Bigelow’s Cafe Sci lecture takes on single cell genomics
Ramunas Stepanauskas, Ph.D., senior research scientist and director of the Single Cell Genomics Center (SCGC) at Bigelow Laboratory for Ocean Sciences (BLOS), delivered the third lecture in the Café Sci series, “Single Cell Genomics: Understanding the Ocean’s Potential, One Cell at a Time,” at the Opera House of Boothbay Harbor July 30, to a crowd of about 140 people. “He is a real visionary. We (BLOS) have a lot of impressive scientists and he stands out among them,” said Deborah Bronk, BLOS president and CEO, in her introduction.
Stepanauskas, like his Café Sci predecessors, offered photos of himself growing up in 1974 (the year BLOS was founded) in Lithuania, where the closest body of water to him was the Baltic Sea. He attended college in Sweden, first at Uppsala University, before being awarded his Ph.D. in ecology from Lund University. A post-doctoral fellowship at the University of Georgia opened his eyes to how little could be accomplished with modern scientific tools and set him on his current path at BLOS, where he and his team develop state-of-the-art tools to study microscopic organisms. He has studied microbes (that stopped evolving millions of years ago) trapped in water in isolated mines of South Africa, and he has helped NASA detect microbial contamination on spacecraft, but microbial life in the ocean has proven to be his career’s focus. “In the ocean, most life is microscopic – tiny in size, but their numbers are astronomical,” he said.
“Although invisible to the naked eye, the microbes I study are so numerous and diverse that they play major roles in the uptake of atmospheric carbon dioxide, soil fertility, plant and animal health, and countless aspects of the modern bioeconomy. However, only a tiny fraction of the planet’s microbial diversity is amenable to cultivation, a necessity for traditional research techniques,” he writes in Transect (Summer 2024).

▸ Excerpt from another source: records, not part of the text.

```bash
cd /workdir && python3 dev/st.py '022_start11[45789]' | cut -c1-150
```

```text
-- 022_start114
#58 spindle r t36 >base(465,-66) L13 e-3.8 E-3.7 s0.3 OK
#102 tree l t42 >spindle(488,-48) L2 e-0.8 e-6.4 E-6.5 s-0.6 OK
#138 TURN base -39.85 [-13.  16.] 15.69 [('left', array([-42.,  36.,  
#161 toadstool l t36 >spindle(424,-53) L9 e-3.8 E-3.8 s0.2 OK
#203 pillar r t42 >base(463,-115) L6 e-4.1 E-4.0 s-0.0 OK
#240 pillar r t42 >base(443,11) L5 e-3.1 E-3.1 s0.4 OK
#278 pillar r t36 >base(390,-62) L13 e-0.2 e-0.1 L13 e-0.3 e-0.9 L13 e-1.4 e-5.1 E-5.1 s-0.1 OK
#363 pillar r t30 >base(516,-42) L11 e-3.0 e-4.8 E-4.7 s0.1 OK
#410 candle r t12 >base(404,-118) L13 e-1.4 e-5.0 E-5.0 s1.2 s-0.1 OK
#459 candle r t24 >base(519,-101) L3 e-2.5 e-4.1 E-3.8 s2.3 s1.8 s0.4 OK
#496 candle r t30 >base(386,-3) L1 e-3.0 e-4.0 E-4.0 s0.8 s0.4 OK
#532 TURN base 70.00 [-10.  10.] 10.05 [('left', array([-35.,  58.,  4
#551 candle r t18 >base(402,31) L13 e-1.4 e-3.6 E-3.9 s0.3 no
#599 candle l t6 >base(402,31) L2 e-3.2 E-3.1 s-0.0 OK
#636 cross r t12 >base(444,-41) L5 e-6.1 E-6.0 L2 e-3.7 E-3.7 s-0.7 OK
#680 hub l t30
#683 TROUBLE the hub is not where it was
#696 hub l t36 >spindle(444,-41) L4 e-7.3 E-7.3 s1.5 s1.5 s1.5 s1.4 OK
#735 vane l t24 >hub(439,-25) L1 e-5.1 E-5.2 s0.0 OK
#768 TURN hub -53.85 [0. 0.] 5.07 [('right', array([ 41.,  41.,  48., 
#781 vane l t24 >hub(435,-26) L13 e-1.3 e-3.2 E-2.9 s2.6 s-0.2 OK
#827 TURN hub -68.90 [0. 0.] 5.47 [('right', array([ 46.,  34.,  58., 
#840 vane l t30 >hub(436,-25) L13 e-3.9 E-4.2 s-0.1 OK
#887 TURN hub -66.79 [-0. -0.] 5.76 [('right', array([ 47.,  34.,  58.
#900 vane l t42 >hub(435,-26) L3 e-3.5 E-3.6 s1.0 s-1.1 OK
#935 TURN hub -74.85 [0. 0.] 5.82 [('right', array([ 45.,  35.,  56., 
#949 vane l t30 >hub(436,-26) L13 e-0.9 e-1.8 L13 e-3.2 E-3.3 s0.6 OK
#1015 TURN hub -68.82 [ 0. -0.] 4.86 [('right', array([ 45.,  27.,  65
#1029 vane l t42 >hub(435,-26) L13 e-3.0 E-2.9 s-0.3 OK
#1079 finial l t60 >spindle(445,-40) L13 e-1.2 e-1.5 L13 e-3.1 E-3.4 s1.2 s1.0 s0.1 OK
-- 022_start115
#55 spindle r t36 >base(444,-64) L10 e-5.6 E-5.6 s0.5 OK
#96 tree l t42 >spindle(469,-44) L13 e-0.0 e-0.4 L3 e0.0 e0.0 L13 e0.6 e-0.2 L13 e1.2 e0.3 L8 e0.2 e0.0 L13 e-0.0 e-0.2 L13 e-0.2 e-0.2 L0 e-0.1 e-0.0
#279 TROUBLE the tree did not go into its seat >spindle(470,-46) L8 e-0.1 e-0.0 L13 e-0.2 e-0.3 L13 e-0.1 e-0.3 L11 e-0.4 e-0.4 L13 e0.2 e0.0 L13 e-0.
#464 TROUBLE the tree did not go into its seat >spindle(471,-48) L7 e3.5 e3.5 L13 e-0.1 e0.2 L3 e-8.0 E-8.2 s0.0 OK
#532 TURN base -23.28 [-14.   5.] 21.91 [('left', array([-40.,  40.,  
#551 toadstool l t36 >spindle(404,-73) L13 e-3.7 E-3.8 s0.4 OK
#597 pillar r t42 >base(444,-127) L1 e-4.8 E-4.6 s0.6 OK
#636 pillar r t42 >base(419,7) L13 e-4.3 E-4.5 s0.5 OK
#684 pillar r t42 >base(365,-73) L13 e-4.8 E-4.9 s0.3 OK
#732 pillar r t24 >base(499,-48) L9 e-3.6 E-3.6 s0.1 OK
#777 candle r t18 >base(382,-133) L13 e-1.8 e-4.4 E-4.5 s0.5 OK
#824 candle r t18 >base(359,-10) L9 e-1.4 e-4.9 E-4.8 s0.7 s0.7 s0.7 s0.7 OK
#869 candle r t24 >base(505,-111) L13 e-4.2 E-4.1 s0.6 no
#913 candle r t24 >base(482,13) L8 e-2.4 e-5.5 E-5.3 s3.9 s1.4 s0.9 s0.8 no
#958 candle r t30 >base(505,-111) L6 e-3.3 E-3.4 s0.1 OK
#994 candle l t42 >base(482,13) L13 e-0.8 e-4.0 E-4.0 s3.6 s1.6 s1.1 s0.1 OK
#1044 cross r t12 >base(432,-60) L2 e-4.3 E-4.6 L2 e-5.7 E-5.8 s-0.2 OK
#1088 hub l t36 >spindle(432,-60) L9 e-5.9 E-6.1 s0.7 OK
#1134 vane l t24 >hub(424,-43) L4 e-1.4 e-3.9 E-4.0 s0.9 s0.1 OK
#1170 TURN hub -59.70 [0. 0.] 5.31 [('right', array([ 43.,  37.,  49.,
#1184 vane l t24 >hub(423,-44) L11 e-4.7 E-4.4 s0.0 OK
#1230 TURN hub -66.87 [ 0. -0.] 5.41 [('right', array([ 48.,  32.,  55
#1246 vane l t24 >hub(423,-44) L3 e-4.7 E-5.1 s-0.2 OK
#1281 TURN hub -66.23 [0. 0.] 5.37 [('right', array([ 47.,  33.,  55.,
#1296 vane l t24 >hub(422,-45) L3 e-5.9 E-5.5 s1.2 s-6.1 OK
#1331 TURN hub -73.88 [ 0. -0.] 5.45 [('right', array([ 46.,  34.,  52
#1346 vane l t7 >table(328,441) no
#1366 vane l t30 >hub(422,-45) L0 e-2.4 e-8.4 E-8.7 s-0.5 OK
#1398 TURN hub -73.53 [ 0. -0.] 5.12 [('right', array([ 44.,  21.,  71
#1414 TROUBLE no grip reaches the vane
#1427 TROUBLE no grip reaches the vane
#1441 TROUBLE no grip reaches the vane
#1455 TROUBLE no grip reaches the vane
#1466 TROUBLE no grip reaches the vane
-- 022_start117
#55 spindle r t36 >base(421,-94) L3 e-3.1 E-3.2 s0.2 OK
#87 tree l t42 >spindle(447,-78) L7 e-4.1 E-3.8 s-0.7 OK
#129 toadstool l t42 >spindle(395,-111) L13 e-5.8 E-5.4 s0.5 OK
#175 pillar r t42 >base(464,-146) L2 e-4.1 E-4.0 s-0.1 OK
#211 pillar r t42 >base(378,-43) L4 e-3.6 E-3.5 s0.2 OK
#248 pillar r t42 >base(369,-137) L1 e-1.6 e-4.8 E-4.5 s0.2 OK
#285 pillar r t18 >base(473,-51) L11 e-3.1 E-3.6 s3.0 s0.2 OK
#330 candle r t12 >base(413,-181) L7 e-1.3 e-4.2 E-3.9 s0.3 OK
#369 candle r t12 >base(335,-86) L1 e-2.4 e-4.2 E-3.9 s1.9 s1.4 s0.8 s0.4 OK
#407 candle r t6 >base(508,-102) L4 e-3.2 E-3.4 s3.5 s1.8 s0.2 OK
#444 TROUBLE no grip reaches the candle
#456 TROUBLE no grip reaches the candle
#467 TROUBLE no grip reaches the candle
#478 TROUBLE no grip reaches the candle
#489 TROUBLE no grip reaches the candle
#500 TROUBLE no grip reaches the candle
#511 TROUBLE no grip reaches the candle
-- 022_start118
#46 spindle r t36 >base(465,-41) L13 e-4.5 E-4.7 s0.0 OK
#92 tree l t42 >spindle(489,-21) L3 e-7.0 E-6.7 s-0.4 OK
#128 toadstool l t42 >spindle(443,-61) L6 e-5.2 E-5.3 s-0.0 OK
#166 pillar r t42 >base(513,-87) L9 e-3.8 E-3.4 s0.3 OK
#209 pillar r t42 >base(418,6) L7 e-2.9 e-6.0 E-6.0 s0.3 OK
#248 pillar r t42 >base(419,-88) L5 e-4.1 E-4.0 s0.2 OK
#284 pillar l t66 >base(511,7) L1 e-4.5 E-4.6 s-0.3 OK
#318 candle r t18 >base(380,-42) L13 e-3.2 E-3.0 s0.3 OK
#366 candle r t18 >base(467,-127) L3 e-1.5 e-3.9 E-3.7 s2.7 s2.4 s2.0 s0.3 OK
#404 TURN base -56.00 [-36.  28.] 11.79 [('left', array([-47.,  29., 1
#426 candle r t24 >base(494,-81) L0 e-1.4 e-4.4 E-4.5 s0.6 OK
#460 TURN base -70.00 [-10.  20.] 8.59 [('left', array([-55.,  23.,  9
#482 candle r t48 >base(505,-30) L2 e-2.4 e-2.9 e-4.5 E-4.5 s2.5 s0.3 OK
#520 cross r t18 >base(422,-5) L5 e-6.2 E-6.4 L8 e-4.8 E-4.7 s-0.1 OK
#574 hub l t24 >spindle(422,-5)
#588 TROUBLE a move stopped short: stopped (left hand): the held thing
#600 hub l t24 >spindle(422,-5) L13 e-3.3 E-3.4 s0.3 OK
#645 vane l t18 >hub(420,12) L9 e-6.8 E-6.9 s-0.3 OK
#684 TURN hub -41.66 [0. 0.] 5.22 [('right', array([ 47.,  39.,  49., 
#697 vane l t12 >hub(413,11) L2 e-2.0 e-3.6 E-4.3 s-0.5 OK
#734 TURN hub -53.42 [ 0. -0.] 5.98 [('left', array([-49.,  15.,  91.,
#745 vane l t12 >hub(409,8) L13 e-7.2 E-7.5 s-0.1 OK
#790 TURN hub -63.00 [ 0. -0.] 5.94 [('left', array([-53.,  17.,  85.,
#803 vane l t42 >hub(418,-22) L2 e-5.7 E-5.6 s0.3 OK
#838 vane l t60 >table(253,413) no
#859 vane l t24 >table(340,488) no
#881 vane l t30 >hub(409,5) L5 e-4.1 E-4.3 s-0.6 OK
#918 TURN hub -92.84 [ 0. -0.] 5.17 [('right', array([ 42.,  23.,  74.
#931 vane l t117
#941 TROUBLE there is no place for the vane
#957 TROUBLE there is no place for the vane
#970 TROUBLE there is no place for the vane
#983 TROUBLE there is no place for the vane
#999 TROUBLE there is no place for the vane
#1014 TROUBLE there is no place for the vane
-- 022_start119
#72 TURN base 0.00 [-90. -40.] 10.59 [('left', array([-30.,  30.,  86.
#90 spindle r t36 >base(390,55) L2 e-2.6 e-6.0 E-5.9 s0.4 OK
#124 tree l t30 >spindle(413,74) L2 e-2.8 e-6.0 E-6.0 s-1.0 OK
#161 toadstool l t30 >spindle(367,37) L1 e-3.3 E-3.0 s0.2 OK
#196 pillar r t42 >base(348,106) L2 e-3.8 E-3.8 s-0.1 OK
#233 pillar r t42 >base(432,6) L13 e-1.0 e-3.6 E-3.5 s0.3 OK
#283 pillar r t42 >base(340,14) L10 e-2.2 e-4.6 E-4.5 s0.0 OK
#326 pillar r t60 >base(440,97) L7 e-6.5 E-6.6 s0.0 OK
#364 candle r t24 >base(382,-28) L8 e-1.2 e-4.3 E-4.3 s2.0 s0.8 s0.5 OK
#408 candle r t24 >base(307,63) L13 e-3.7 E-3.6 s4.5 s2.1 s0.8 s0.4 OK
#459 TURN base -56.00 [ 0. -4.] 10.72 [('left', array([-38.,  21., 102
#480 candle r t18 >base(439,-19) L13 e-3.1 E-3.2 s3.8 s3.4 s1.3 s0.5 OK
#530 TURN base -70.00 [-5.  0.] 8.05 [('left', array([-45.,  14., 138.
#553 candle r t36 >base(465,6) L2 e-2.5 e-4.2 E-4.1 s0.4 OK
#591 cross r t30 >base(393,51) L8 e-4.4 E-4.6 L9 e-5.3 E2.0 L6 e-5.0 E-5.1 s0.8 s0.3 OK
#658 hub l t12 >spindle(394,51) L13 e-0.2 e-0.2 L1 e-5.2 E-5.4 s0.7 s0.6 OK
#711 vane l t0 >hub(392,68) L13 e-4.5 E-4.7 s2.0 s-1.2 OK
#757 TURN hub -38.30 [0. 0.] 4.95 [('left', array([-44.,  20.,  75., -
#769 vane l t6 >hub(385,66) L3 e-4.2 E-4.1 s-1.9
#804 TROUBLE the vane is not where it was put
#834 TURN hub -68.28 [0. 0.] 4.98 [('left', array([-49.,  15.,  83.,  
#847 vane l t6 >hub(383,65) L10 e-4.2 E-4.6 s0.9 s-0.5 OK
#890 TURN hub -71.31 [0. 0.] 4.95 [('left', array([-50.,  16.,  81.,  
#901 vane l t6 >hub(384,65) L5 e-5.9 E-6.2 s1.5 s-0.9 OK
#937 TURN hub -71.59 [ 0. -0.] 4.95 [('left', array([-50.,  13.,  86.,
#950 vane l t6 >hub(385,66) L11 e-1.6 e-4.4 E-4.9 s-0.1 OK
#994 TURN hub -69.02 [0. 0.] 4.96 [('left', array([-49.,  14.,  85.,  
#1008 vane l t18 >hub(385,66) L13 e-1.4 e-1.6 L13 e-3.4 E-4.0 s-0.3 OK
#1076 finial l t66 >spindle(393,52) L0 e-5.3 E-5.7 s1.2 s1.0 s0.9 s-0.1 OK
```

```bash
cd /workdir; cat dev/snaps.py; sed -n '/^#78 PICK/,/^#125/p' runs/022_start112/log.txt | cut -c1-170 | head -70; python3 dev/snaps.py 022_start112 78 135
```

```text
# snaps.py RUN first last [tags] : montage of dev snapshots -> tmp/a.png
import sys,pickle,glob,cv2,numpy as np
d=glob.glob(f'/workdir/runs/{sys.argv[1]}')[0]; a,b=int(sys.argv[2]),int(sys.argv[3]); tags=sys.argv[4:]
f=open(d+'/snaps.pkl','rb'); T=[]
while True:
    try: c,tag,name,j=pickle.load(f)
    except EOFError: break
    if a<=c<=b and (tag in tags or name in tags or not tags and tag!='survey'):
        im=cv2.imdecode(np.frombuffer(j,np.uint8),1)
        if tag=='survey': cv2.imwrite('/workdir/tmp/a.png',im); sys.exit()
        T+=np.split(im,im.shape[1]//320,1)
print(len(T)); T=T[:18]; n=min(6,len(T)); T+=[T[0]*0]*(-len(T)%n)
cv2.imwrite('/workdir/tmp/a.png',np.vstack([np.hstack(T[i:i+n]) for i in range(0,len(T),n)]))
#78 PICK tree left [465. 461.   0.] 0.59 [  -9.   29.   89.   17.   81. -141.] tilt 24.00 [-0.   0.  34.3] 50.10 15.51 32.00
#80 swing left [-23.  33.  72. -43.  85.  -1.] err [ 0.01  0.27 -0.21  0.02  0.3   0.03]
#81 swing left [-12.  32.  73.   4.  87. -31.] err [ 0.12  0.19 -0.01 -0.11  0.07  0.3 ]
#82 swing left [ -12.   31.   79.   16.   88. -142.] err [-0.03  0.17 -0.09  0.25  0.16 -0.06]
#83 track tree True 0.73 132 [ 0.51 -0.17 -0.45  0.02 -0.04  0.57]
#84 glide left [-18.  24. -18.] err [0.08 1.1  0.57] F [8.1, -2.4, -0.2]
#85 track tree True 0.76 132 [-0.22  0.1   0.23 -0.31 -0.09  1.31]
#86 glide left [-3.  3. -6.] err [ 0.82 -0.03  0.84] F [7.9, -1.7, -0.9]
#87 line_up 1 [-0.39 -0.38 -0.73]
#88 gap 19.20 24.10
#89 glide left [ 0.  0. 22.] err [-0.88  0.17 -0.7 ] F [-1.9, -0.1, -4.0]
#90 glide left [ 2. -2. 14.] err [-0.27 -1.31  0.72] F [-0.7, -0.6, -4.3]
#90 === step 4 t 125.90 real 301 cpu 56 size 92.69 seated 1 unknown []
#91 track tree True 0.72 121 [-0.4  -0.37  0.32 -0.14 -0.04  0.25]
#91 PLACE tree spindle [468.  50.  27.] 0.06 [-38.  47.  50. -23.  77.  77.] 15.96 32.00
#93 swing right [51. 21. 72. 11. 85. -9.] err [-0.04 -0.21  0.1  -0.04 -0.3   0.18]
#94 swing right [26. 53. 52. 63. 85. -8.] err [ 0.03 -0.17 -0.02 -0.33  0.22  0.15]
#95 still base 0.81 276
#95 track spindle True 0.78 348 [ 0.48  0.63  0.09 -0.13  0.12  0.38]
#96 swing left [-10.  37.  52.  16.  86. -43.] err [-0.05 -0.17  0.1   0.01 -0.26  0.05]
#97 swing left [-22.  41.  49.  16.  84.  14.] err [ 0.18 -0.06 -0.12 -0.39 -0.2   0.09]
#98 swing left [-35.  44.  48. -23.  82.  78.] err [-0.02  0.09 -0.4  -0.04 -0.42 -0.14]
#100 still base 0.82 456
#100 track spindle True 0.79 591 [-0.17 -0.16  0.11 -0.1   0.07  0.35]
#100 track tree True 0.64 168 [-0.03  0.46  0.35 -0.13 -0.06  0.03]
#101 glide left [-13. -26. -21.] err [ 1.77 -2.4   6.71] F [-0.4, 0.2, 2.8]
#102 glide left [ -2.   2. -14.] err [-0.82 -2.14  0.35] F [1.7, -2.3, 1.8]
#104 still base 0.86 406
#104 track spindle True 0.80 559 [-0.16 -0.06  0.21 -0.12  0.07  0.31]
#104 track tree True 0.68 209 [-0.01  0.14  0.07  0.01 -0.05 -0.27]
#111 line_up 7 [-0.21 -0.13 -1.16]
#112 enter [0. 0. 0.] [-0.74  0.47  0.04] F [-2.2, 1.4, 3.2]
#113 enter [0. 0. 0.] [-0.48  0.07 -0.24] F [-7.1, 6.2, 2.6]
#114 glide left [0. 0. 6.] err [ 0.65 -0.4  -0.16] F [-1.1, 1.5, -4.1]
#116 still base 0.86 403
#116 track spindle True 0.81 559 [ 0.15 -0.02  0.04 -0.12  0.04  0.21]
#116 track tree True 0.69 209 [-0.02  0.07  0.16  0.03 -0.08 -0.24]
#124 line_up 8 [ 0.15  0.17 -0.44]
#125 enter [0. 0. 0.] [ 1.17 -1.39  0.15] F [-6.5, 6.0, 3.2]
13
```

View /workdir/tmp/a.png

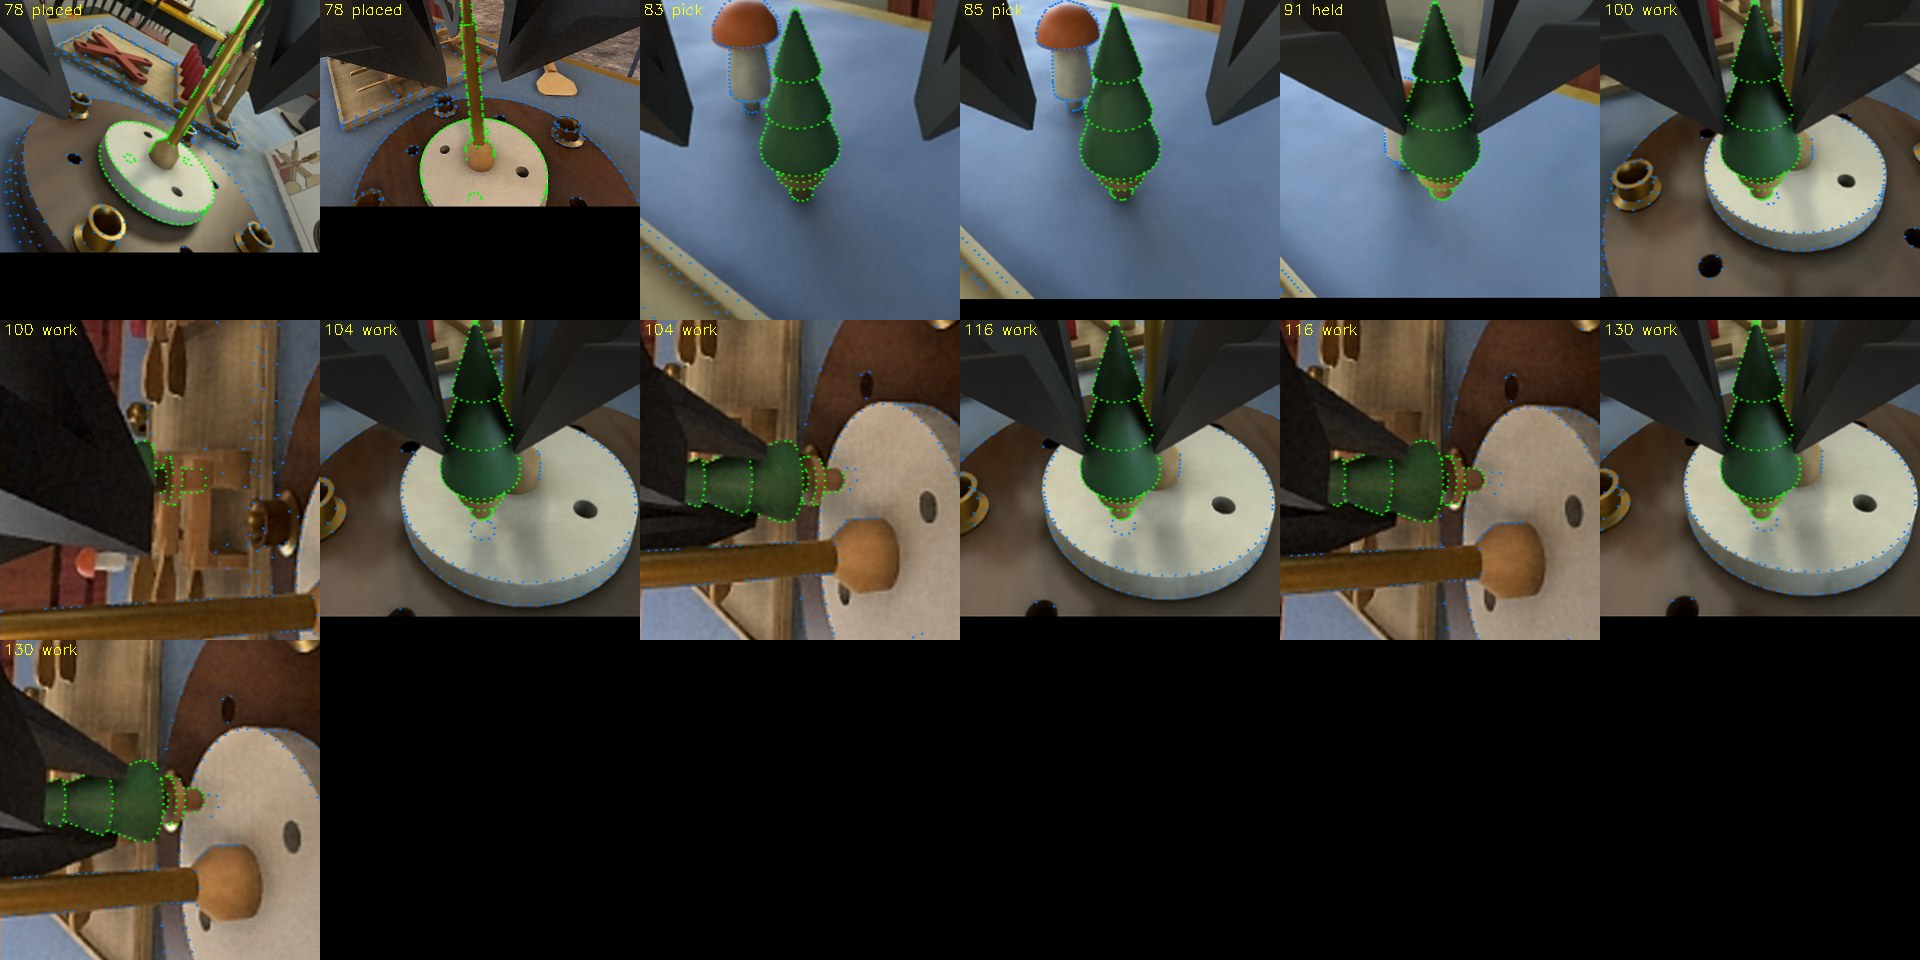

In 2009, with the founding of SCGC – the world’s first facility for studying DNA in individual microbial cells – Stepanauskas and his team developed technologies that have mapped biological blueprints of individual microbes, bypassing the need for lab cultivation. Over the next 50 years, Stepanauskas predicts these technologies will cost less, be more scalable, and be applied to a larger scope of scientific inquiry.
His tools help scientists understand how microbes evolve, what they use as energy sources, and can even measure the rate of respiration in a cell’s genome. His group is centered on connecting a cell’s genome with its biological functions, a knowledge gap that has long evaded scientists. Some of his discoveries have been possible through the use of flow cytometry (FC), as presented in the prior Café Sci by Nicole Poulton, though his research of environment micro-compartment genomics is too small to be picked up by FC and this is where his work in developing tools and technologies through SCGC, along with a partnered start-up company, is today. They have a patent pending to apply this technology to virus-tracking in humans.
“The work here in Boothbay helps us understand implications all over the world,” he said. “SCGC’s services are available to the global scientific community and have been used by over 100 organizations and companies on six continents,” he writes.
As for the next steps, “I’d like to be awarded a grant to expand our research into an offshore, larger environment,” he said.
Stepanauskas’ lecture will be posted on BLOS’s YouTube channel. The series of lectures, sponsored by HM Payson, have built upon themselves in both looking back over BLOS’s 50-year legacy of scientific advancement and in helping the audience understand the science of today. The series concludes Aug. 6 with “Satellite Oceanography: Unlocking Insights by Analyzing the Big Picture,” by senior research scientist Catherine Mitchell, as she looks to unify the content of the prior lectures into a synoptic design that informs BLOS’s approach to research.
Space is limited, and free registration is required.